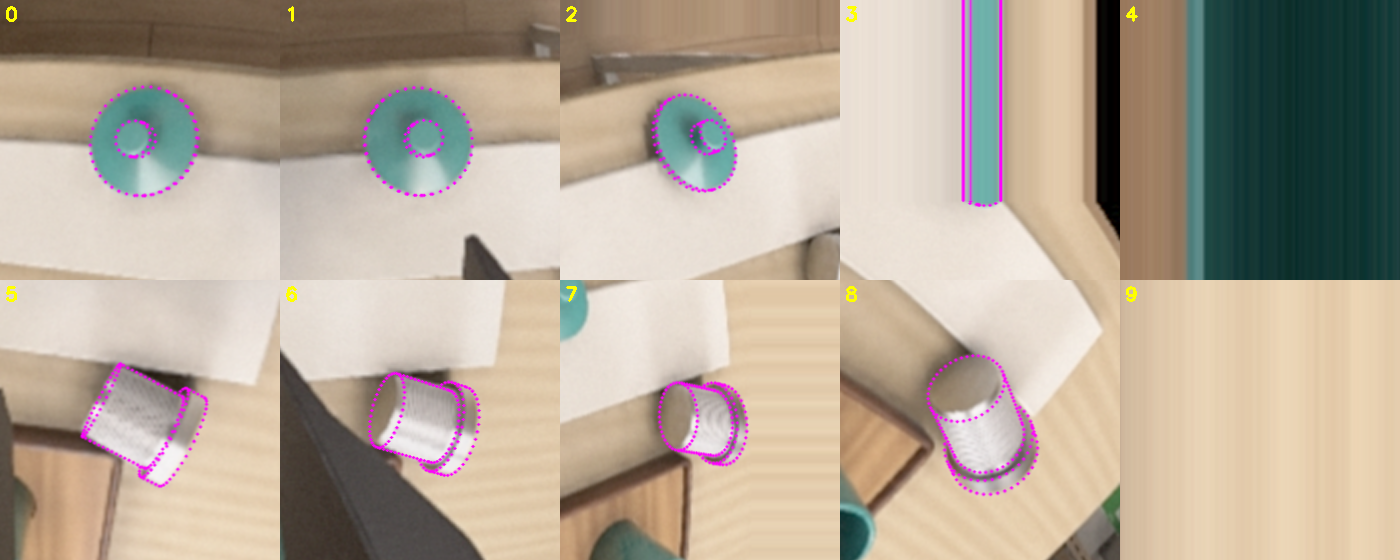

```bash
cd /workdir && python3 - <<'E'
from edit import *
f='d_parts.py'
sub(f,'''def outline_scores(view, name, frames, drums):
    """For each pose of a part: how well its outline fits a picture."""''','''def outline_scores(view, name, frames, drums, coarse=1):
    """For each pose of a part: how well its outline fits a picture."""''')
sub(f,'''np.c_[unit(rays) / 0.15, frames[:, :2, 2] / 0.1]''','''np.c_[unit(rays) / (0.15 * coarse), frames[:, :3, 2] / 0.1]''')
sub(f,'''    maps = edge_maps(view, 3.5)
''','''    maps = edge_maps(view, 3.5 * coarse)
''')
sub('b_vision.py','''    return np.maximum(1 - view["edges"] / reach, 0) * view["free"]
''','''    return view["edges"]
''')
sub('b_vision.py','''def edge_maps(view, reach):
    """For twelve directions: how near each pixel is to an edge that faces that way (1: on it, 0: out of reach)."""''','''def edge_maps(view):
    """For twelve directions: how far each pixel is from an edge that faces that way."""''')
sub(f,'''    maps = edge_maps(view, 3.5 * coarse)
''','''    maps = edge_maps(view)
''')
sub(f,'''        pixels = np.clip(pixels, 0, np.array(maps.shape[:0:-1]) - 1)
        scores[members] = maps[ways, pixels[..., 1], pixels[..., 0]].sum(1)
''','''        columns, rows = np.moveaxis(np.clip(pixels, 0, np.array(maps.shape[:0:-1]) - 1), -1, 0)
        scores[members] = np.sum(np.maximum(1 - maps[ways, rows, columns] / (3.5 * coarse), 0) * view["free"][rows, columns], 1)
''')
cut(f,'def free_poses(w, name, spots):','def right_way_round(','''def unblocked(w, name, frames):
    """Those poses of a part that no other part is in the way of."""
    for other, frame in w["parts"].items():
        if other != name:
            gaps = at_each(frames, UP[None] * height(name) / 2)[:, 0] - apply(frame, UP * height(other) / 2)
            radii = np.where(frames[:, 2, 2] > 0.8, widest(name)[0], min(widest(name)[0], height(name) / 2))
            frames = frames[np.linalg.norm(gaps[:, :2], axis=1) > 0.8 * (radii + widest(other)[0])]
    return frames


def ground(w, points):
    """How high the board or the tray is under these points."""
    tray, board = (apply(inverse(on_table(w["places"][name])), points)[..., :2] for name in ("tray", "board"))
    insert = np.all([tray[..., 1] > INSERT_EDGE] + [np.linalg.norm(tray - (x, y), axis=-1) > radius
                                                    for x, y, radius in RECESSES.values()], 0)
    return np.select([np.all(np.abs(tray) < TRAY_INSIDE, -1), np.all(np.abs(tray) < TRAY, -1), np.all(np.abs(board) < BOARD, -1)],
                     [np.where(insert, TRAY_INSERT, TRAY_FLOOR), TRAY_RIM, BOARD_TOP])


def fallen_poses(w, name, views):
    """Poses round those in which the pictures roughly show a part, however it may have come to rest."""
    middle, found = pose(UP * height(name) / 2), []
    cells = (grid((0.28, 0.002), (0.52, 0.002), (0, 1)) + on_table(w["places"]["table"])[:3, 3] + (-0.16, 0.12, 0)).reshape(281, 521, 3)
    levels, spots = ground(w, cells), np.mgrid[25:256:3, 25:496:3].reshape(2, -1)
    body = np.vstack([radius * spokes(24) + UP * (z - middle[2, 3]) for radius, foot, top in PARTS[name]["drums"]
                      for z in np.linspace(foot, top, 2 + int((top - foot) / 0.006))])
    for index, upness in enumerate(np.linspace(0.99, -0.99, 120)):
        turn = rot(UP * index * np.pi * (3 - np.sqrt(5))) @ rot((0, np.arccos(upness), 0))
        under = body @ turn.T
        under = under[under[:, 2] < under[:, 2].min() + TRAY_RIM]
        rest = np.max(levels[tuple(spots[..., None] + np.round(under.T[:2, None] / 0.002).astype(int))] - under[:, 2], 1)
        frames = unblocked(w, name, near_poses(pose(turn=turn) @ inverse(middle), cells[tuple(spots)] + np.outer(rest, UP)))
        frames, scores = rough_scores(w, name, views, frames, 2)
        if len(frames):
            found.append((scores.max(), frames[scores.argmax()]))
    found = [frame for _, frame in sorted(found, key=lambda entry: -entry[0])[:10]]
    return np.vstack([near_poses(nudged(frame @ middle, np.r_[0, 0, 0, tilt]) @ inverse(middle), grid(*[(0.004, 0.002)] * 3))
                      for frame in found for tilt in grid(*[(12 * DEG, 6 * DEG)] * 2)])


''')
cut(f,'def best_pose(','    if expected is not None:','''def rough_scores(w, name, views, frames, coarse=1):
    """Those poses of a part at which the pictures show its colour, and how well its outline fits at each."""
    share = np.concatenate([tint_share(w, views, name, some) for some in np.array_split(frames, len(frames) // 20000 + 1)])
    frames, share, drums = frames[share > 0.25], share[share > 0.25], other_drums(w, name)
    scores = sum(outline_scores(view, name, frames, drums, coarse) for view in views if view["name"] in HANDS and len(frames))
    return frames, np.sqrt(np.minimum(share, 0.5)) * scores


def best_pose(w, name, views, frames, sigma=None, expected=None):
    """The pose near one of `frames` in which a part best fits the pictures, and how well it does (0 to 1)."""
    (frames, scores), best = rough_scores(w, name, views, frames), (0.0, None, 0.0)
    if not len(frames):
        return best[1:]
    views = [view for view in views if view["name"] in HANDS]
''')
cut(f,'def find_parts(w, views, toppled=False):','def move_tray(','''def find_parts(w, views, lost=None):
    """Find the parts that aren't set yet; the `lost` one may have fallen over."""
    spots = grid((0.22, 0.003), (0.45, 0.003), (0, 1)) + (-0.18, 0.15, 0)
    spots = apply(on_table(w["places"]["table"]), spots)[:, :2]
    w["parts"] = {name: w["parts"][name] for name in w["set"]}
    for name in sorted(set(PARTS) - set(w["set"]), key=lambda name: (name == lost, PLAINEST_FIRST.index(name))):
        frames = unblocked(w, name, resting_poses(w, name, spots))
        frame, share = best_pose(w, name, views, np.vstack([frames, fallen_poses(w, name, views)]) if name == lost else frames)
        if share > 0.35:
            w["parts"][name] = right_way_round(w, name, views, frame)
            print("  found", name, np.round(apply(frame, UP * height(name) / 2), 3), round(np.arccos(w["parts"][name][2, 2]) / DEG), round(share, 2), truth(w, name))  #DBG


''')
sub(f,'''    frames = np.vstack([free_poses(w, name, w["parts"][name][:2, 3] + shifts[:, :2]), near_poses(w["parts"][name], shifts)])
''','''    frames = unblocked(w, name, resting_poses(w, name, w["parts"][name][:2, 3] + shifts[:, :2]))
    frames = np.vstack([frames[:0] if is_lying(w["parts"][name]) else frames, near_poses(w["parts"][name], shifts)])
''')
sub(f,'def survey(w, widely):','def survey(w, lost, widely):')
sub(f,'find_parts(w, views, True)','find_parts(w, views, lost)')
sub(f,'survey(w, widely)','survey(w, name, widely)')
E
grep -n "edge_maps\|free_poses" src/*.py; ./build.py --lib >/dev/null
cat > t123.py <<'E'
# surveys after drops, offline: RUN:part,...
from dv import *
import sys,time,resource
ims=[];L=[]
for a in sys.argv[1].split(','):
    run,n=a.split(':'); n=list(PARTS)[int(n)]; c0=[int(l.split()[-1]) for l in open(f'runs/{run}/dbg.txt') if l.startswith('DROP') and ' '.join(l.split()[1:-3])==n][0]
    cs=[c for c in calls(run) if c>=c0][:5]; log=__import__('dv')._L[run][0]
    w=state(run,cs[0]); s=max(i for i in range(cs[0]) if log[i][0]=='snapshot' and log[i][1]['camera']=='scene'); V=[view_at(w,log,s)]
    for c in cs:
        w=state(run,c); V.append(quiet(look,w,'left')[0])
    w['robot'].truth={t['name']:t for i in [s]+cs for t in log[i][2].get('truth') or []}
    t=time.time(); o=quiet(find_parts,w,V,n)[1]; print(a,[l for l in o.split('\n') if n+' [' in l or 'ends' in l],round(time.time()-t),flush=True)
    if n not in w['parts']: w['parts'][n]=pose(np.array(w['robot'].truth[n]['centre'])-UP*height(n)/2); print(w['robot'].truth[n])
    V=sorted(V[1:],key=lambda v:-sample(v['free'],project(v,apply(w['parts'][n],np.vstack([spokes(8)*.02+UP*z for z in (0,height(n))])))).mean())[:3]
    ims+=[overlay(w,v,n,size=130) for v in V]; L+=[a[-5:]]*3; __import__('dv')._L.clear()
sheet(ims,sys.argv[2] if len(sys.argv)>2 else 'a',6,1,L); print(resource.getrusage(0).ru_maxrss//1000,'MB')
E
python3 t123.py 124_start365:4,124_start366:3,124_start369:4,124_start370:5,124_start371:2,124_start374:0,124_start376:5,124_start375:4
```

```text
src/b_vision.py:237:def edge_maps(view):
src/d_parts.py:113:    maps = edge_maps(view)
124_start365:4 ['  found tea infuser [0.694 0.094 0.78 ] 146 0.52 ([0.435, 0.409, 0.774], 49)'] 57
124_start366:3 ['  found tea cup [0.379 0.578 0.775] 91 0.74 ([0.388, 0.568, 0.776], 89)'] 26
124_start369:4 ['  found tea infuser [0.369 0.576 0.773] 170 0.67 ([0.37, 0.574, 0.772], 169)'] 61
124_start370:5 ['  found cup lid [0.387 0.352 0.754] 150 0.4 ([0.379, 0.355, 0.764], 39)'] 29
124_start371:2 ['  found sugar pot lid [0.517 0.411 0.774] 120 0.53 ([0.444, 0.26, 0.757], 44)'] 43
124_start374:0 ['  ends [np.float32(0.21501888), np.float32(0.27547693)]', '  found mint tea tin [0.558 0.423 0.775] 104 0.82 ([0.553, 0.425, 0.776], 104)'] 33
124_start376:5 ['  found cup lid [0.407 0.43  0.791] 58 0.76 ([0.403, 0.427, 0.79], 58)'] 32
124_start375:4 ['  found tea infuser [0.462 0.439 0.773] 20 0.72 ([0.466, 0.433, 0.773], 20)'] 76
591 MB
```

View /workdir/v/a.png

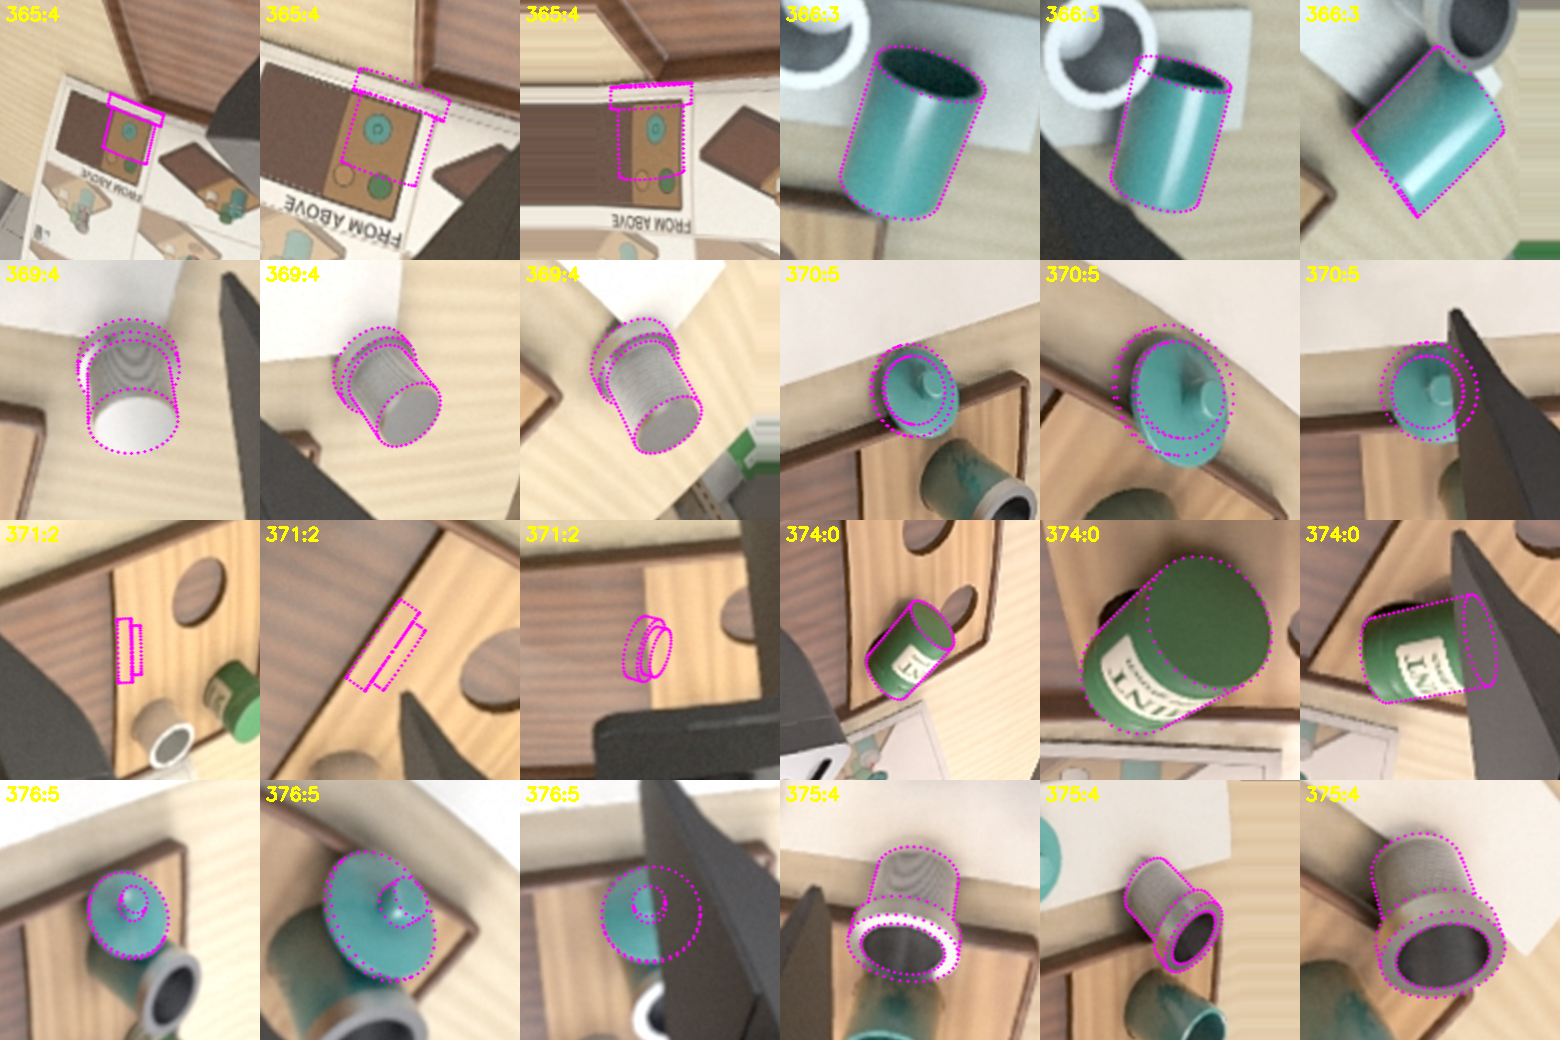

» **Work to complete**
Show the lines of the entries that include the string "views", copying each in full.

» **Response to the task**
def fallen_poses(w, name, views):
        frames, scores = rough_scores(w, name, views, frames, 2)
cut(f,'def best_pose(','    if expected is not None:','''def rough_scores(w, name, views, frames, coarse=1):
    share = np.concatenate([tint_share(w, views, name, some) for some in np.array_split(frames, len(frames) // 20000 + 1)])
    scores = sum(outline_scores(view, name, frames, drums, coarse) for view in views if view["name"] in HANDS and len(frames))
def best_pose(w, name, views, frames, sigma=None, expected=None):
    (frames, scores), best = rough_scores(w, name, views, frames), (0.0, None, 0.0)
    views = [view for view in views if view["name"] in HANDS]
cut(f,'def find_parts(w, views, toppled=False):','def move_tray(','''def find_parts(w, views, lost=None):
        frame, share = best_pose(w, name, views, np.vstack([frames, fallen_poses(w, name, views)]) if name == lost else frames)
            w["parts"][name] = right_way_round(w, name, views, frame)
sub(f,'find_parts(w, views, True)','find_parts(w, views, lost)')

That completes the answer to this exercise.